Calculating the limit $\lim_{x\to 0^+}x\cdot\ln(x)$

Question

$$\displaystyle\lim_{x\to 0^{\hspace{.02 in}+}} \: (x\ln(x)) =\ ?$$

This should be $0$ times $-\infty$, so I believe it's indeterminate in this form, but I don't know how to solve the problem any further than this, if it is possible.

Thank you for any help.

Answer 1

It's zero.

Trivial explanation: the logarithm is a very sloooow function, whereas $x$ is not, hence $x$ dominates.

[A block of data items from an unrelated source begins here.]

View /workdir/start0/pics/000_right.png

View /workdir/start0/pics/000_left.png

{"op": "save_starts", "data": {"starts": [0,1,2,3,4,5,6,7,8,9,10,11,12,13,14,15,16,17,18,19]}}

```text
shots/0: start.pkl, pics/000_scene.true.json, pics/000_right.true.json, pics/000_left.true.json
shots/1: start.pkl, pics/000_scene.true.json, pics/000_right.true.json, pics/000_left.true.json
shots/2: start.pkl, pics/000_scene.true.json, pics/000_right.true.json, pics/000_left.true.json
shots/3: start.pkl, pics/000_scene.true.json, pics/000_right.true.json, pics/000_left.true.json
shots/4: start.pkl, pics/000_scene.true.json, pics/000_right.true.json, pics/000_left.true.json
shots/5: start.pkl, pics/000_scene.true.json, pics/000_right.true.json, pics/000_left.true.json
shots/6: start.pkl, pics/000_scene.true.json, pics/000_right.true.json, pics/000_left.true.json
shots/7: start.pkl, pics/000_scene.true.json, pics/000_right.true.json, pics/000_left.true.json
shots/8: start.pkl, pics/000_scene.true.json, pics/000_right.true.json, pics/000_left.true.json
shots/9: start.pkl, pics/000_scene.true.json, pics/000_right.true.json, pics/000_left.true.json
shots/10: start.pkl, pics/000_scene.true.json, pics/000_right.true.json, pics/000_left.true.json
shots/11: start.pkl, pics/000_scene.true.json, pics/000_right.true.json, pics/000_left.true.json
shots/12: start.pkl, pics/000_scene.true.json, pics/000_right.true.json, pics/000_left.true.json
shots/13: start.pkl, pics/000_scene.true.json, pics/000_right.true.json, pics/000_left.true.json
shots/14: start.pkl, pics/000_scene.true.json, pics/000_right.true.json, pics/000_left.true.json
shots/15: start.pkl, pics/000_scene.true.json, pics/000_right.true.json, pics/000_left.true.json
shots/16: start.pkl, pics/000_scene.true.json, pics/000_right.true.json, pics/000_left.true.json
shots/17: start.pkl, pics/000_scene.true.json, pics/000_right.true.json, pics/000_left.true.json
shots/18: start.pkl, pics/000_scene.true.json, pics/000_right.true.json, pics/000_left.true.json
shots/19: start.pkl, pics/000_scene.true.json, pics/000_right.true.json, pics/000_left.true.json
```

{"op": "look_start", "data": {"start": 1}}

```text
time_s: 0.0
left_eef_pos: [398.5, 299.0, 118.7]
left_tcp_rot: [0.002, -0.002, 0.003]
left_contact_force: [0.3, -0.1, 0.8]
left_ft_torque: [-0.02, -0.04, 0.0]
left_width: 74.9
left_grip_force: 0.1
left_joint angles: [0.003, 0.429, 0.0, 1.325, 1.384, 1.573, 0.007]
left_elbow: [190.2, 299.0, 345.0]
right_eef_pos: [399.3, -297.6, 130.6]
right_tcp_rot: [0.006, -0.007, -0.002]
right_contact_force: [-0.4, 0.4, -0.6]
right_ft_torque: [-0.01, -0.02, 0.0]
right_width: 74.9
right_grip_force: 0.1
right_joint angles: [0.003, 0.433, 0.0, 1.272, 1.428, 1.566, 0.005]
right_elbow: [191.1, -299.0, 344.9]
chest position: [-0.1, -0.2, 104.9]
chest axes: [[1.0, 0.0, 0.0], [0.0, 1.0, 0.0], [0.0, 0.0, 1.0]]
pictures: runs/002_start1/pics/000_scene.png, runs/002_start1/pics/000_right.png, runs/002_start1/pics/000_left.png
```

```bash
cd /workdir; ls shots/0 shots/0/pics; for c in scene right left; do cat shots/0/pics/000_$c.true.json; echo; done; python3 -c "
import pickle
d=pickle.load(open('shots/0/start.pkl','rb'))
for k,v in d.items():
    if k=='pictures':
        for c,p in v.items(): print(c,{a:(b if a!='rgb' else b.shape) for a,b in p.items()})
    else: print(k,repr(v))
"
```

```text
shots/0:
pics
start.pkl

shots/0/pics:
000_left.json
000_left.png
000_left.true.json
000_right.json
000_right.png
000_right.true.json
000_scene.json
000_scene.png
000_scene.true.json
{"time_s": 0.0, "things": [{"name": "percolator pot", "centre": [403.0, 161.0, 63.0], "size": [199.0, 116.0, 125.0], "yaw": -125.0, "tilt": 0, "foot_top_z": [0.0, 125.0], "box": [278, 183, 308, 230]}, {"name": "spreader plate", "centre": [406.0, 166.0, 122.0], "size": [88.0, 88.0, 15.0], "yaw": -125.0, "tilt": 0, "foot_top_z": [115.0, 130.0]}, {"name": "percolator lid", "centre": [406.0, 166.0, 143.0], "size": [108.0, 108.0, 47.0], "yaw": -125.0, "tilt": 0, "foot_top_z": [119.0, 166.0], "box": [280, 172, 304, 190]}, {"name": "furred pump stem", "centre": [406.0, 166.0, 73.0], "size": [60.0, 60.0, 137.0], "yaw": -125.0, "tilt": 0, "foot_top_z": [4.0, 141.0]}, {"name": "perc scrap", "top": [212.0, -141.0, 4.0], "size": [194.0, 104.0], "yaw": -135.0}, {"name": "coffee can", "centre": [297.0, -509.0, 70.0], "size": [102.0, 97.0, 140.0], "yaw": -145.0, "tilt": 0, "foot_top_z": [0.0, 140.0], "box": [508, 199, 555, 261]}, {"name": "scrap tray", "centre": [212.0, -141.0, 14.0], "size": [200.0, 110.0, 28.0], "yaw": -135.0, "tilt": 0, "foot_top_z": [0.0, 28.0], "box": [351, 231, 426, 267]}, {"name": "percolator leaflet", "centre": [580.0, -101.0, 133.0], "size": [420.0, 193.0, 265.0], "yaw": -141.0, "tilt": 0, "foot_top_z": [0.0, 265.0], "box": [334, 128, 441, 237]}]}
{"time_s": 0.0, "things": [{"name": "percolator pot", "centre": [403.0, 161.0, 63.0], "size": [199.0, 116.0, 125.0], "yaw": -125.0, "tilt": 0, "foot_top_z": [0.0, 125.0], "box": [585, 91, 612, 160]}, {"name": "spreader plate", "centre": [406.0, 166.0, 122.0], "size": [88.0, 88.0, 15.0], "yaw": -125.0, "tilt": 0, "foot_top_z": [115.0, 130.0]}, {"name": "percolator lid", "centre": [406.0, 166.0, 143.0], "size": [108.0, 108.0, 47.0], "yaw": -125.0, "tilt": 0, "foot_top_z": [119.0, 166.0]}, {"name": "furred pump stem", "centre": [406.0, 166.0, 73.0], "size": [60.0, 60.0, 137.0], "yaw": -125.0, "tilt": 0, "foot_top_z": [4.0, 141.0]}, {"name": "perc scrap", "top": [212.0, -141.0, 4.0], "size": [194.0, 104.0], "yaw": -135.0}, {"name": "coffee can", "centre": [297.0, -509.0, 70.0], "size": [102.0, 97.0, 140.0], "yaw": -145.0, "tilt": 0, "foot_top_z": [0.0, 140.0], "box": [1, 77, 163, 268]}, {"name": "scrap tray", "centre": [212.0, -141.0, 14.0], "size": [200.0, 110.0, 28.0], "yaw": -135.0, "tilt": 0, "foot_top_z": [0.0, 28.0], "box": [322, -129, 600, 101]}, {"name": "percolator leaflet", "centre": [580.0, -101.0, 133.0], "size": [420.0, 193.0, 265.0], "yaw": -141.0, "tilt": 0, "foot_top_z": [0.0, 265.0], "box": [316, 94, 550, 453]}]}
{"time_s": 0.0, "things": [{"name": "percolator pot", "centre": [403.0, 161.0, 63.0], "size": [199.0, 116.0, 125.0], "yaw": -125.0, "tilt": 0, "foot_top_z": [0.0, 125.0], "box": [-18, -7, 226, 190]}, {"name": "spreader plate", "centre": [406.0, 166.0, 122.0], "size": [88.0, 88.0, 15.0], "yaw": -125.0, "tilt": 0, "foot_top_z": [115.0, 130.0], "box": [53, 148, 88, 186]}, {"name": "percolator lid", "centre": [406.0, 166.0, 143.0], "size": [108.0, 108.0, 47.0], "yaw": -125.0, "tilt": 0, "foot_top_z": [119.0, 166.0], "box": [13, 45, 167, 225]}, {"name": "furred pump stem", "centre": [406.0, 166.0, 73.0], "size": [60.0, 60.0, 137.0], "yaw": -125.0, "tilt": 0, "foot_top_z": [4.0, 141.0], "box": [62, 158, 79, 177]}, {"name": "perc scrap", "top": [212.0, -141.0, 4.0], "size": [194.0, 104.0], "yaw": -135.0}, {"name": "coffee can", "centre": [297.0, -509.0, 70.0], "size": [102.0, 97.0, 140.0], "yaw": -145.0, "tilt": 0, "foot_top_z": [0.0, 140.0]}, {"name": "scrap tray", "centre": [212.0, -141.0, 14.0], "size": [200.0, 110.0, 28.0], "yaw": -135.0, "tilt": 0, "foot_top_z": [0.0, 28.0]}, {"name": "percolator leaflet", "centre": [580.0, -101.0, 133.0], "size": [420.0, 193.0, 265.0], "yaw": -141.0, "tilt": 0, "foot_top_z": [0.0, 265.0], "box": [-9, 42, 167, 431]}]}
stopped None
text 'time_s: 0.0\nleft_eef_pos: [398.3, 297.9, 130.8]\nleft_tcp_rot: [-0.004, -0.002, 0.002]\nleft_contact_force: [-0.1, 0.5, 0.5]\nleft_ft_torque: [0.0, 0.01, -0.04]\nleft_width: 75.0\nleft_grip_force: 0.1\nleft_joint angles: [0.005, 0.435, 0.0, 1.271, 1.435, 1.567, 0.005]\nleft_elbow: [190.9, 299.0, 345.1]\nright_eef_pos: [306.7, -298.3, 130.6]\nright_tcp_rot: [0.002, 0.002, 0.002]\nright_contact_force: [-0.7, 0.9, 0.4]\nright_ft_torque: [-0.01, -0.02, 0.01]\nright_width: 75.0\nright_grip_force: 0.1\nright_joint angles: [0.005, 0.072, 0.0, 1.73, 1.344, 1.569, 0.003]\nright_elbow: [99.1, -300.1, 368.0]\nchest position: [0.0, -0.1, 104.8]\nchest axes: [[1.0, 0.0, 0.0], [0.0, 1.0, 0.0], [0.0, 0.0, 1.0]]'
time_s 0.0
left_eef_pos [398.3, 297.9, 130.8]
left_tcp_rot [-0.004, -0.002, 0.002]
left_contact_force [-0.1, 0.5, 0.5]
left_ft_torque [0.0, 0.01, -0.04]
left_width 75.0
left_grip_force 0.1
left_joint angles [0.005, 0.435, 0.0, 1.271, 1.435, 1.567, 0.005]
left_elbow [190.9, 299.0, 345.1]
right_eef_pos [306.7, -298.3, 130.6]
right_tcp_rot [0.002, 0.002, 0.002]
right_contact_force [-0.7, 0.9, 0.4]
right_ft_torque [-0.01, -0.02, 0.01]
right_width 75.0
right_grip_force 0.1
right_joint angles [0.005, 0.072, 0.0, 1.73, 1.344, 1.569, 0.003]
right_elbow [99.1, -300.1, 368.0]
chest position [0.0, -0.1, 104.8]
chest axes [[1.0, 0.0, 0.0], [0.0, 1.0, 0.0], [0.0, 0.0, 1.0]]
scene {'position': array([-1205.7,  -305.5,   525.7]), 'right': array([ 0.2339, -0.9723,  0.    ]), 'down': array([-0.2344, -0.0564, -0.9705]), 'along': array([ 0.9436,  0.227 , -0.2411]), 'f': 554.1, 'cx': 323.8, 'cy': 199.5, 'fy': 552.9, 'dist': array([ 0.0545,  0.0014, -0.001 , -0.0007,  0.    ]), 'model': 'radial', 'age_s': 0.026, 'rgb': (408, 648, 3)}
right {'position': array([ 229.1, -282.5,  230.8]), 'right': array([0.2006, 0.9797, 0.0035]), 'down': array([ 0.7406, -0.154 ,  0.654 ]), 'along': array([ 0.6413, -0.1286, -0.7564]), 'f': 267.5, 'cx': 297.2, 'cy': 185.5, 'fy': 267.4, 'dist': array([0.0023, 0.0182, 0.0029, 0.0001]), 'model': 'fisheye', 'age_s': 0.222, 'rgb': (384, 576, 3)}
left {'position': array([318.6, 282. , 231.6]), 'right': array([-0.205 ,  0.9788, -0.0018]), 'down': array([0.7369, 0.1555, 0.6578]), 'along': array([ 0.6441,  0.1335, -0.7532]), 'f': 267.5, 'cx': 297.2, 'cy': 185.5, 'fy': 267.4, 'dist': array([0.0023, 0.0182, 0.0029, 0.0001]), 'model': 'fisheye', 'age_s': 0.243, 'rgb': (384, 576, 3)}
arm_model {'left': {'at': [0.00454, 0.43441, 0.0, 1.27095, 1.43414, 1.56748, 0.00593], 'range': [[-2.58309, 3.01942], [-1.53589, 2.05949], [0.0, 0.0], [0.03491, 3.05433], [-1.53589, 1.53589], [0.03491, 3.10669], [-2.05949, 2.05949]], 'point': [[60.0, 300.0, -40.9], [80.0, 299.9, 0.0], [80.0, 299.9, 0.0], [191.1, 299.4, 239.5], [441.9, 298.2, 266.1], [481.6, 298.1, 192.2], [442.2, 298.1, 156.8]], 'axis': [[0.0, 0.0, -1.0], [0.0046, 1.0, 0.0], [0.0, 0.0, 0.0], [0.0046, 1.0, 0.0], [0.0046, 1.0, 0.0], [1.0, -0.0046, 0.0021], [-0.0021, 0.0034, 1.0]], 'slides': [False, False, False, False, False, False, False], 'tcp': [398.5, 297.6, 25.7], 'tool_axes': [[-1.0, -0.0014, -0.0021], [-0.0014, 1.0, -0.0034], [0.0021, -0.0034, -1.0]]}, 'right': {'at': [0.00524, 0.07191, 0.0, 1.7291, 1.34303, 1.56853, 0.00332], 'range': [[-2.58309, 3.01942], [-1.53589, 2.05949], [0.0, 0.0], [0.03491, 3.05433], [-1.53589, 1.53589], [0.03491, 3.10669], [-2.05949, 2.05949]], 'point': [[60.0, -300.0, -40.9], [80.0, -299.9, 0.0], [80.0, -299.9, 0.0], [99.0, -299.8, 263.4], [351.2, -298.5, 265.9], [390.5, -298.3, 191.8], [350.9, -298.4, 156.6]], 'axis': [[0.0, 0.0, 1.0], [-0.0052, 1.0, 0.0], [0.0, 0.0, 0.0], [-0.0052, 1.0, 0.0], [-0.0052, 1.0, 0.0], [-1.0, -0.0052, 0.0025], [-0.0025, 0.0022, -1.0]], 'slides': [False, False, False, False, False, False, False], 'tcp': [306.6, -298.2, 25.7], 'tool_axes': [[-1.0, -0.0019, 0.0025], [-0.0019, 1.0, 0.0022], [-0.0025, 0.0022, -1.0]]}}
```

Non trivial explanation: you can use Hôpital rule after having rewritten it in a smart way as

$$\lim_{x\to 0^+} \frac{\ln(x)}{\frac{1}{x}}$$

A brutal substitution leads you to a Hôpital form $-\infty/\infty$. Applying Hôpital:

$$\lim_{x\to 0^+} \frac{\frac{1}{x}}{-\frac{1}{x^2}} = \lim_{x\to 0^+} -x = 0$$

Answer 2

You can rewrite this as

$$\lim_{x\to0^+}\frac{\ln x}{\frac1x}$$ and use L'Hospital.

You get

$$\lim_{x\to0^+}\frac{\frac1x}{-\frac1{x^2}}$$

which should be trivial to calculate.

Answer 3

L'Hospital's rule is not the swiss knife of limits computations!

The simplest is to make the $x=\dfrac1t$ ($t\to+\infty$) substitution: $$x\ln x=-\frac{\ln t}t\xrightarrow[t\to+\infty]{}0,$$ the latter being a standard high school limit.